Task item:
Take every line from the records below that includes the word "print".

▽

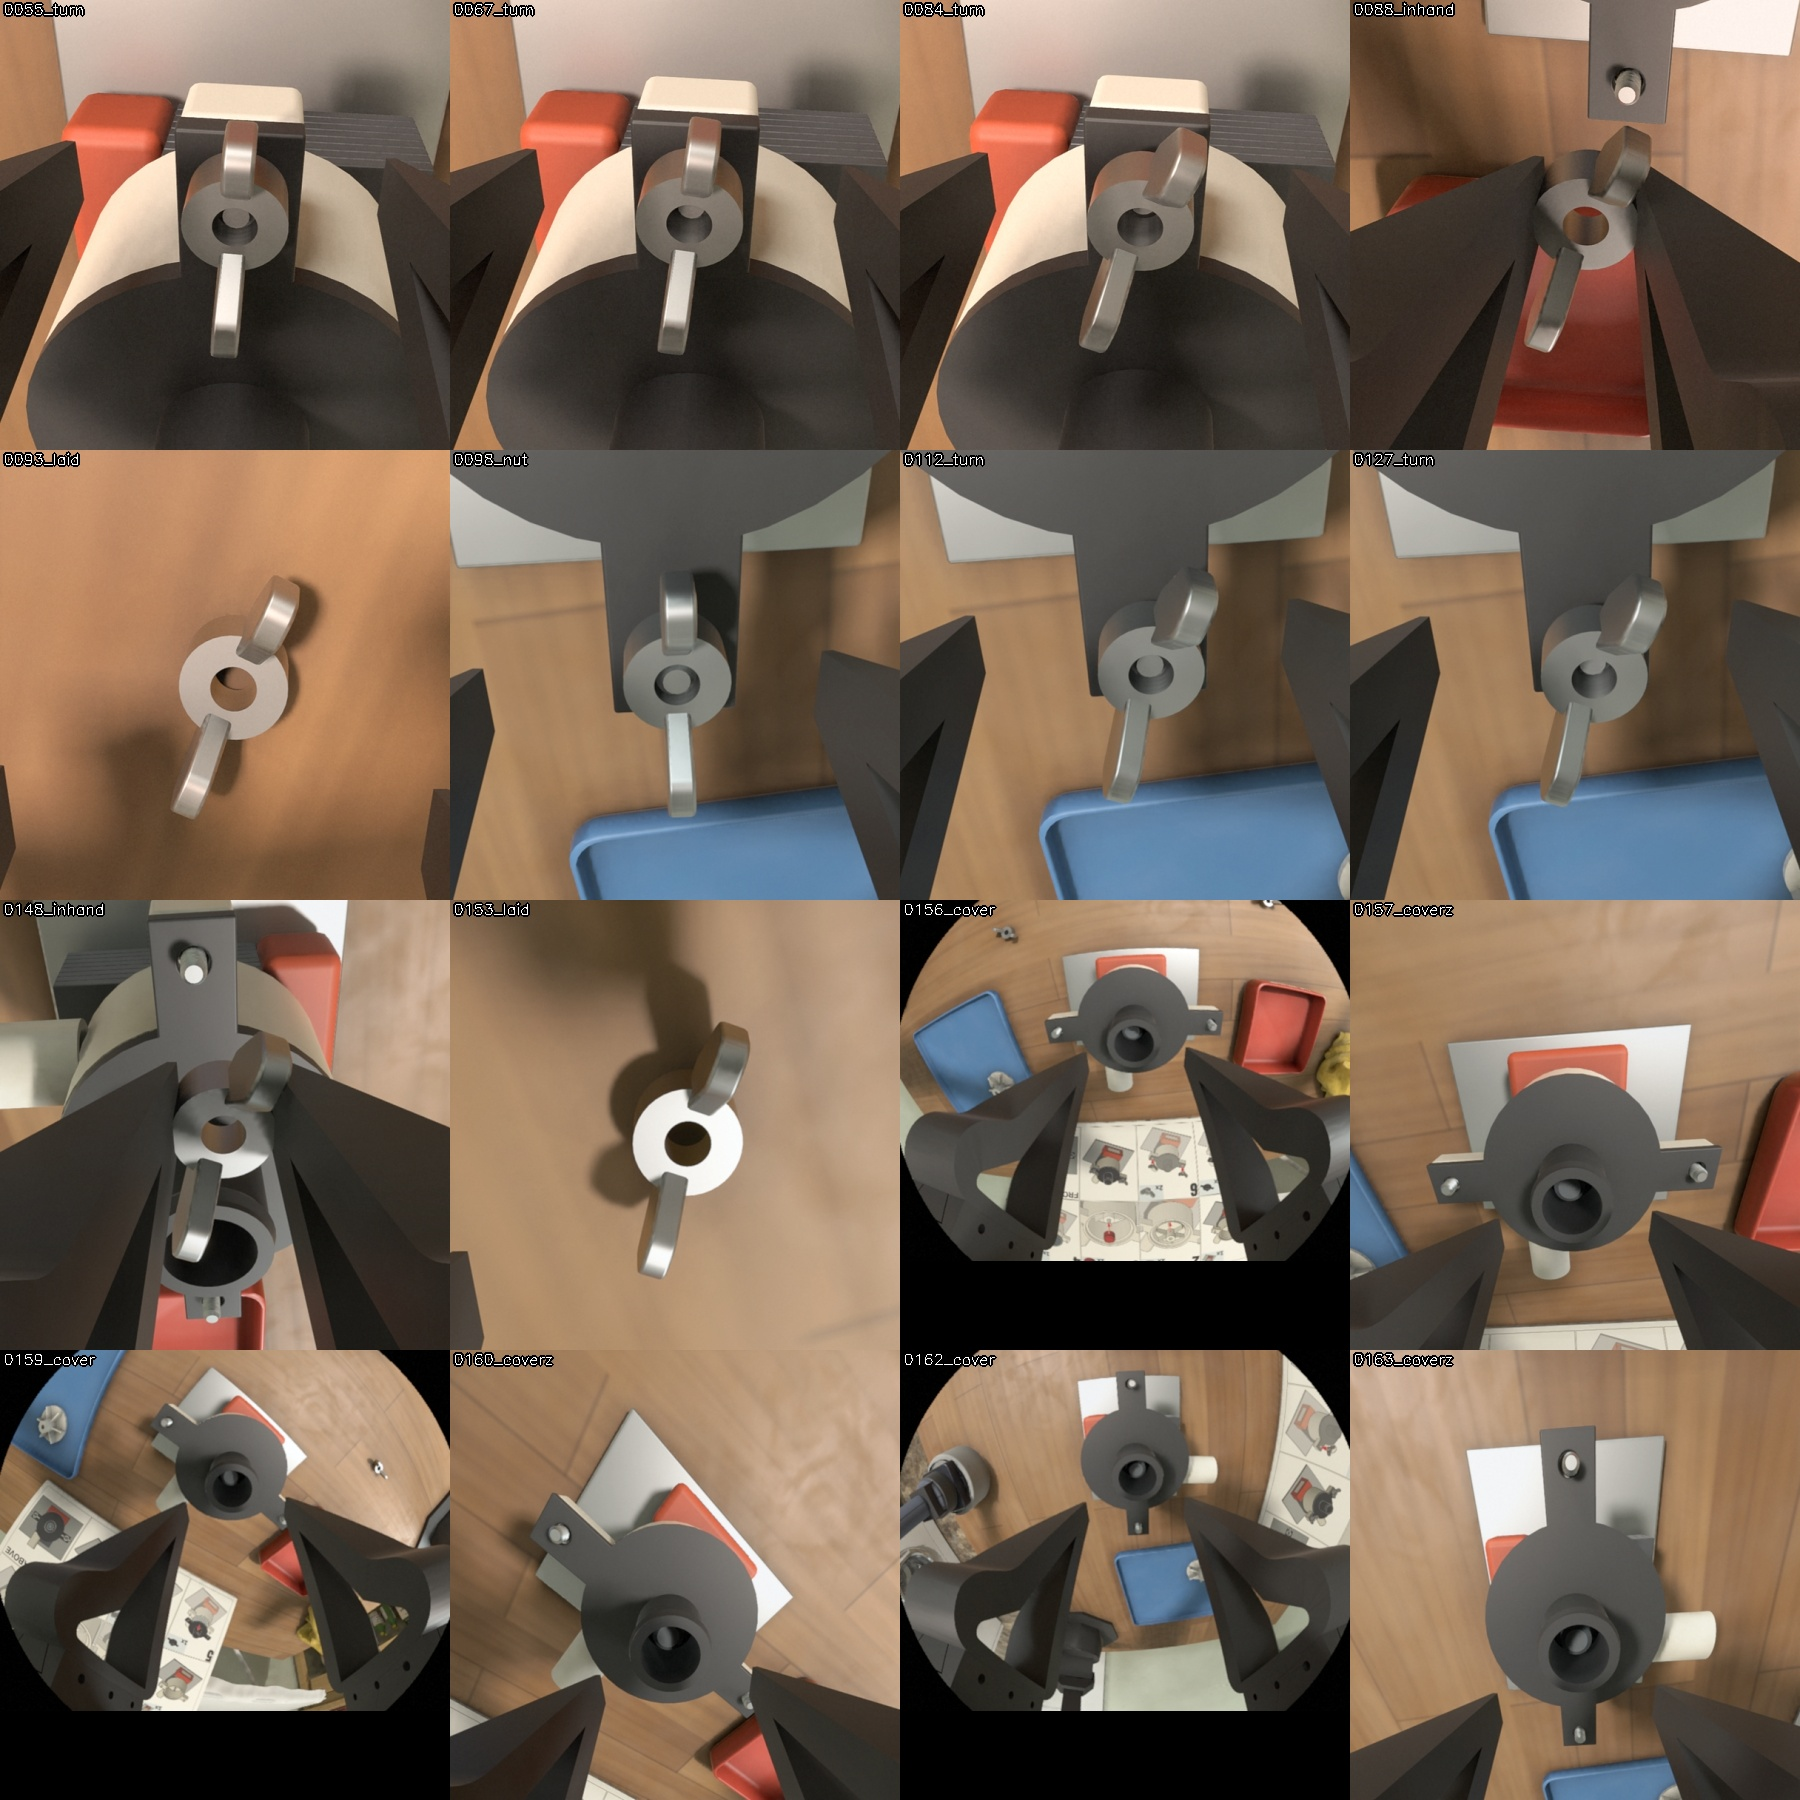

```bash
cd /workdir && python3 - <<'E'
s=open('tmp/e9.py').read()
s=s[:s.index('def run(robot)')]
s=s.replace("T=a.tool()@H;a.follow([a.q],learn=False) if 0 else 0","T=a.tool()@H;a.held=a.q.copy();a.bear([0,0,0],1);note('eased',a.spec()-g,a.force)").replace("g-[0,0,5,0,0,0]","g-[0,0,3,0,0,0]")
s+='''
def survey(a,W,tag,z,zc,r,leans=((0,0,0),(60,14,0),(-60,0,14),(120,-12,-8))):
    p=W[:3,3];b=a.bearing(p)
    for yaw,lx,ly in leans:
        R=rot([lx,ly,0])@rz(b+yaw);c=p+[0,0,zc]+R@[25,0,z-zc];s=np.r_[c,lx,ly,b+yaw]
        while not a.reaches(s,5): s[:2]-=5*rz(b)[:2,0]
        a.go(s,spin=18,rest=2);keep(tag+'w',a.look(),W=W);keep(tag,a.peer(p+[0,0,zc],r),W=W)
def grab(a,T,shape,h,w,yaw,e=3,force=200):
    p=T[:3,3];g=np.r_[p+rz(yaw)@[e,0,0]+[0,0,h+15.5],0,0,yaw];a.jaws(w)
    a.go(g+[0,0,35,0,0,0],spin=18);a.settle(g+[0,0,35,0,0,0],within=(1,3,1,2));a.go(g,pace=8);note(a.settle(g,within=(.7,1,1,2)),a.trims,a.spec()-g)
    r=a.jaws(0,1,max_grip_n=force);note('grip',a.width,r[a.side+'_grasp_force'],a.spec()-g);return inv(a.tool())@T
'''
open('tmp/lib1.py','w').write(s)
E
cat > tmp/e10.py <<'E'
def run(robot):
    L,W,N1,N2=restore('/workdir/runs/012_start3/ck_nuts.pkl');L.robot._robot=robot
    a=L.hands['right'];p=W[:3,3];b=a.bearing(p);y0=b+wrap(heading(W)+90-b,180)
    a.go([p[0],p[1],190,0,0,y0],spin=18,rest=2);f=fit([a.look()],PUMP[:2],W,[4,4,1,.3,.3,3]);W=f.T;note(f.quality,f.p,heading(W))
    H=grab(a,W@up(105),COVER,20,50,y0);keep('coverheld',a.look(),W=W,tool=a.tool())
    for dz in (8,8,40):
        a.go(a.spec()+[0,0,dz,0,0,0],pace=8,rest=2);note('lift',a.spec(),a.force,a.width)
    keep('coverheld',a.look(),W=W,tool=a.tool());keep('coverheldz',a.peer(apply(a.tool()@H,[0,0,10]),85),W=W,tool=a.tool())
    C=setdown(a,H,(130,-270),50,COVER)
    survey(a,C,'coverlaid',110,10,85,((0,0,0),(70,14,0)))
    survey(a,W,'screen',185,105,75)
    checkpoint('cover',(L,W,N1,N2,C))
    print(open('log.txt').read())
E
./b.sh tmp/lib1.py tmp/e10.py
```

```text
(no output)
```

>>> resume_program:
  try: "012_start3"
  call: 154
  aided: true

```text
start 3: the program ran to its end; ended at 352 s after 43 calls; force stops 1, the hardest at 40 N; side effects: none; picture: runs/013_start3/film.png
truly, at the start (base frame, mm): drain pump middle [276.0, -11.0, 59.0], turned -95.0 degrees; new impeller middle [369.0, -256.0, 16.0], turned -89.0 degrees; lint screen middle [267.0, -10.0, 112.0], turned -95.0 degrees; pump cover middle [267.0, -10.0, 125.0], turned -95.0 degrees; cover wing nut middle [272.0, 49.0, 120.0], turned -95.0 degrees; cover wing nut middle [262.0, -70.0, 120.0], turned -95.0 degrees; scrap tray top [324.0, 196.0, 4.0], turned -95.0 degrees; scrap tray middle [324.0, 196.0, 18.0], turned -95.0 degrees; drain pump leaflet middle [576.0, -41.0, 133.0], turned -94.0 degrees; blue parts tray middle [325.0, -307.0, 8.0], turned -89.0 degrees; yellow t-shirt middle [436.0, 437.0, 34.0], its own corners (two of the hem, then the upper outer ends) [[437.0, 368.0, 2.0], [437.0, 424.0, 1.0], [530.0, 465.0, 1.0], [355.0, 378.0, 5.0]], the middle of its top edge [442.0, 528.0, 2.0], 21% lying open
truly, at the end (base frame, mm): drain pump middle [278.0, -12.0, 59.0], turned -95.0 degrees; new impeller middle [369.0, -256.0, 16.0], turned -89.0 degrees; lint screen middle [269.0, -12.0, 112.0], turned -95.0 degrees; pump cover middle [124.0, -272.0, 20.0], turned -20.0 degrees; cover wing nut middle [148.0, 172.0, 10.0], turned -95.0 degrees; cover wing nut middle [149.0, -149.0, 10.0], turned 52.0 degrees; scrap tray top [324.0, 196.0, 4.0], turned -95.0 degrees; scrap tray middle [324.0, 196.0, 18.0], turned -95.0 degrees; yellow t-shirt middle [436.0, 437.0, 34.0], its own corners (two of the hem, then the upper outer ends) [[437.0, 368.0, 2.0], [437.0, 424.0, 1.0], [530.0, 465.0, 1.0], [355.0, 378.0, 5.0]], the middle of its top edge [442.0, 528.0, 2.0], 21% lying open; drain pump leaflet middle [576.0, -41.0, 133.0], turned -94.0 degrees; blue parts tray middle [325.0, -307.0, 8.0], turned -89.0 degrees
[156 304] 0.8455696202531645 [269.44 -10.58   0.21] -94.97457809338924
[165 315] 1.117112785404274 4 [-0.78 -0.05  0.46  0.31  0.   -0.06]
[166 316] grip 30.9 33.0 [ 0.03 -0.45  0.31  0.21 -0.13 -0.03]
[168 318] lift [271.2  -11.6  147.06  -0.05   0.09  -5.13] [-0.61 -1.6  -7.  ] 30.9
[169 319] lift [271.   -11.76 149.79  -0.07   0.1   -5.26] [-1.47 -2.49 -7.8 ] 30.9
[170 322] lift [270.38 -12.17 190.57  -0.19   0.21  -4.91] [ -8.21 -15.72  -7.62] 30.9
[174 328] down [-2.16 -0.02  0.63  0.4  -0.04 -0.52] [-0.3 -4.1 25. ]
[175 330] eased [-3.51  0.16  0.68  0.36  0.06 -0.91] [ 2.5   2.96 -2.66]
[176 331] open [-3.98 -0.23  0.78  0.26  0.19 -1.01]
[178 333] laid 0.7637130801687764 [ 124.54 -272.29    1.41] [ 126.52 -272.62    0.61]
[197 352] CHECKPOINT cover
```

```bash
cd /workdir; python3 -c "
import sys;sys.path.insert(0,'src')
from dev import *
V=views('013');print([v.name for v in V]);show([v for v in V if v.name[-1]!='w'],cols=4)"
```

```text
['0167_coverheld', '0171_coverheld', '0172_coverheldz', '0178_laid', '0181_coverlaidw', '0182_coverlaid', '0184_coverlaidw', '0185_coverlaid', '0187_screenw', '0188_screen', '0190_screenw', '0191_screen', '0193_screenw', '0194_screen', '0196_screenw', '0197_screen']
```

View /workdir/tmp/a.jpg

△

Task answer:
    print(open('log.txt').read())
V=views('013');print([v.name for v in V]);show([v for v in V if v.name[-1]!='w'],cols=4)"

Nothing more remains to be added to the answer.